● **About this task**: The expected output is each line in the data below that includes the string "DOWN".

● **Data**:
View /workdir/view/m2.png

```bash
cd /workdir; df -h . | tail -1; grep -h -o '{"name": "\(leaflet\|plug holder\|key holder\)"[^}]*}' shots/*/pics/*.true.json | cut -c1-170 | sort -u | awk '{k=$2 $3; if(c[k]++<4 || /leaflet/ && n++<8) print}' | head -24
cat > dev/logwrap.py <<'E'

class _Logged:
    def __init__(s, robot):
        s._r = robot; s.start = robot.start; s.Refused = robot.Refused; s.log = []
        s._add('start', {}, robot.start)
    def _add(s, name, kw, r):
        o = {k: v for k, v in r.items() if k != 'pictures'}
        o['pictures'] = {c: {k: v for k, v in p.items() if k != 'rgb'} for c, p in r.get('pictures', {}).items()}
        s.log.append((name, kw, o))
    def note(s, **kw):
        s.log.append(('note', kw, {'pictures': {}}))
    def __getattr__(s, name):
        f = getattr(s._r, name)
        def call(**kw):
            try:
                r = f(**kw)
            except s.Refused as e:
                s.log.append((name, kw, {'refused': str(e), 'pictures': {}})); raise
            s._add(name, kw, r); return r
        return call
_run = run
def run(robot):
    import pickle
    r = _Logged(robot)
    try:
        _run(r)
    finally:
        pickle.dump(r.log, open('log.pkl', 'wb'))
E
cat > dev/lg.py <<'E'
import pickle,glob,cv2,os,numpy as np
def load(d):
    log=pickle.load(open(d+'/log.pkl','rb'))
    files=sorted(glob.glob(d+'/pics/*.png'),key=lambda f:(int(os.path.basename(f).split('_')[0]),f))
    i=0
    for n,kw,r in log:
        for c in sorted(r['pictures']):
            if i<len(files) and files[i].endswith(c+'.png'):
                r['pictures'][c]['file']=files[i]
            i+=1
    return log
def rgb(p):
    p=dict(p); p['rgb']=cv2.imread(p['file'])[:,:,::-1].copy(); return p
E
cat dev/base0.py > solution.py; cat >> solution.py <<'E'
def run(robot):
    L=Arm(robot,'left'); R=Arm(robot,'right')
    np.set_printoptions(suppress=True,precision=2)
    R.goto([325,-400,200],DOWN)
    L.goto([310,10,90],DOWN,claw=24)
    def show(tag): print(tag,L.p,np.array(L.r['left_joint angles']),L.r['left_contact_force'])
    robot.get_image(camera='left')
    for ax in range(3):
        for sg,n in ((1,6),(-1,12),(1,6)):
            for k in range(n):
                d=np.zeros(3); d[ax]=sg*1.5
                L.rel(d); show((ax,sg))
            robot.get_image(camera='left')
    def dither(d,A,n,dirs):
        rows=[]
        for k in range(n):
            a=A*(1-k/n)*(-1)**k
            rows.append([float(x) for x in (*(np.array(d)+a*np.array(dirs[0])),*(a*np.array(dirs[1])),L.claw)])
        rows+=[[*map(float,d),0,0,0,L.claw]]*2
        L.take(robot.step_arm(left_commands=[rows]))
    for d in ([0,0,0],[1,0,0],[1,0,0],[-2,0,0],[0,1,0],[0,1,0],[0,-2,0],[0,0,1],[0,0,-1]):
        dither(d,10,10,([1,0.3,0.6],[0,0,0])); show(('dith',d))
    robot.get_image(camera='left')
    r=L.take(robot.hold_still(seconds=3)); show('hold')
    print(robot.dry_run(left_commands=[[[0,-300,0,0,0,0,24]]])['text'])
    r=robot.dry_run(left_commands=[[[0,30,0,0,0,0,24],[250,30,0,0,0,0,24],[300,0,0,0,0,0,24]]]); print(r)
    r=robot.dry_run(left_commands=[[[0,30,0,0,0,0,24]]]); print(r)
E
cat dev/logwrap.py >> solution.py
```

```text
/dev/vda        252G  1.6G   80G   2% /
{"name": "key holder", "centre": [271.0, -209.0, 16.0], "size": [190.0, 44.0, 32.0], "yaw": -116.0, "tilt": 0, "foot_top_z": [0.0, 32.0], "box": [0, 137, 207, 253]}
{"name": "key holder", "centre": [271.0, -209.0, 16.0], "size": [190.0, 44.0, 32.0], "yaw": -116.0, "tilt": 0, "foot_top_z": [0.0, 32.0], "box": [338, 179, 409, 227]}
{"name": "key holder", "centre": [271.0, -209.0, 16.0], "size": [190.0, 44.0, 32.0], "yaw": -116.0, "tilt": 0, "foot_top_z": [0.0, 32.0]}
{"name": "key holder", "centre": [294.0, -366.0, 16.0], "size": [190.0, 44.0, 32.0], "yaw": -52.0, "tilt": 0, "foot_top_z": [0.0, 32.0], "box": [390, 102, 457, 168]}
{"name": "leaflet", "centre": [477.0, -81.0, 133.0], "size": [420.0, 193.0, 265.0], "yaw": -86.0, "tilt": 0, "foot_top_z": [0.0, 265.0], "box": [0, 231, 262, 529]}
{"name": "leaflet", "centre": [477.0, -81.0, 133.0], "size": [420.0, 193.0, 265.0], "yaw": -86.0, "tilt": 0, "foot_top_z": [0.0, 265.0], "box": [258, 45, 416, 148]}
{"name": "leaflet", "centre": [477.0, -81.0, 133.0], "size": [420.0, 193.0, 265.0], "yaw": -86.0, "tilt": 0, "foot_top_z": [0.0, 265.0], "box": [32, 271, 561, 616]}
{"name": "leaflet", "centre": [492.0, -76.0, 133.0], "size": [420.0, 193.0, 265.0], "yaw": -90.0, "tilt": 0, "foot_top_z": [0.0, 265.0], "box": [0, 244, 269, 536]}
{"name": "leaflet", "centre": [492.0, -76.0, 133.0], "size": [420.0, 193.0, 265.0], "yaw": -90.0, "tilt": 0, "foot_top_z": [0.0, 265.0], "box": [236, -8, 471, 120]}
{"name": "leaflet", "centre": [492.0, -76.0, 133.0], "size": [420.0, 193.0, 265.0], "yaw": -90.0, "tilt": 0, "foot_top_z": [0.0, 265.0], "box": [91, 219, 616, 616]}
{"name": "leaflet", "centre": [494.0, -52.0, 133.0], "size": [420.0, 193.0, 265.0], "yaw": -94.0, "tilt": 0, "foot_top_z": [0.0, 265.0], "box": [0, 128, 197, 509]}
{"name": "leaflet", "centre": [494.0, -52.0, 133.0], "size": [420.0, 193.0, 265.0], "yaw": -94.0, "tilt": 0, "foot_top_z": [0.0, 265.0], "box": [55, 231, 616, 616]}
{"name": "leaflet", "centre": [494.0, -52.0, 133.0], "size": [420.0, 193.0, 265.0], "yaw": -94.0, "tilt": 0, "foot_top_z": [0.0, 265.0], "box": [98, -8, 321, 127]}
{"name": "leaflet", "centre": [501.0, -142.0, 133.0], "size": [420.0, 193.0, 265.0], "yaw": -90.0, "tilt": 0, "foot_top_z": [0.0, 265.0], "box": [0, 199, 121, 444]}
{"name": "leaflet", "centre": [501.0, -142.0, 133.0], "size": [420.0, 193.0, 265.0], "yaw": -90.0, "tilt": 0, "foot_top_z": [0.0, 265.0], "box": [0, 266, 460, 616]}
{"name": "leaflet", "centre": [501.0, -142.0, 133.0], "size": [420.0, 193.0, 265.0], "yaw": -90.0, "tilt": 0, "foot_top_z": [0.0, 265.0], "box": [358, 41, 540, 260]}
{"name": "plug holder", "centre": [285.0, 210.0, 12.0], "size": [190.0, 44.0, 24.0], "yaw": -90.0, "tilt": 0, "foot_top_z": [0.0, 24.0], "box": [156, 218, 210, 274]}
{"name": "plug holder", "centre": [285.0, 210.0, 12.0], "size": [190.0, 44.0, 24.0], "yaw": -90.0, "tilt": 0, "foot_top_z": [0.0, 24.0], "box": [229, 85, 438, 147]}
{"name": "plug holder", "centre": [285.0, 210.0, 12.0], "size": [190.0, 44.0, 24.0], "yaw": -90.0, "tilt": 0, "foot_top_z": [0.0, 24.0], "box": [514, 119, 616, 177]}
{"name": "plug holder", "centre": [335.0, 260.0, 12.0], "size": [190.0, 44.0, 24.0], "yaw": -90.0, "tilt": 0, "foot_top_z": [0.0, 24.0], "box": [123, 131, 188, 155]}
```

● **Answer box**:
    R.goto([325,-400,200],DOWN)
    L.goto([310,10,90],DOWN,claw=24)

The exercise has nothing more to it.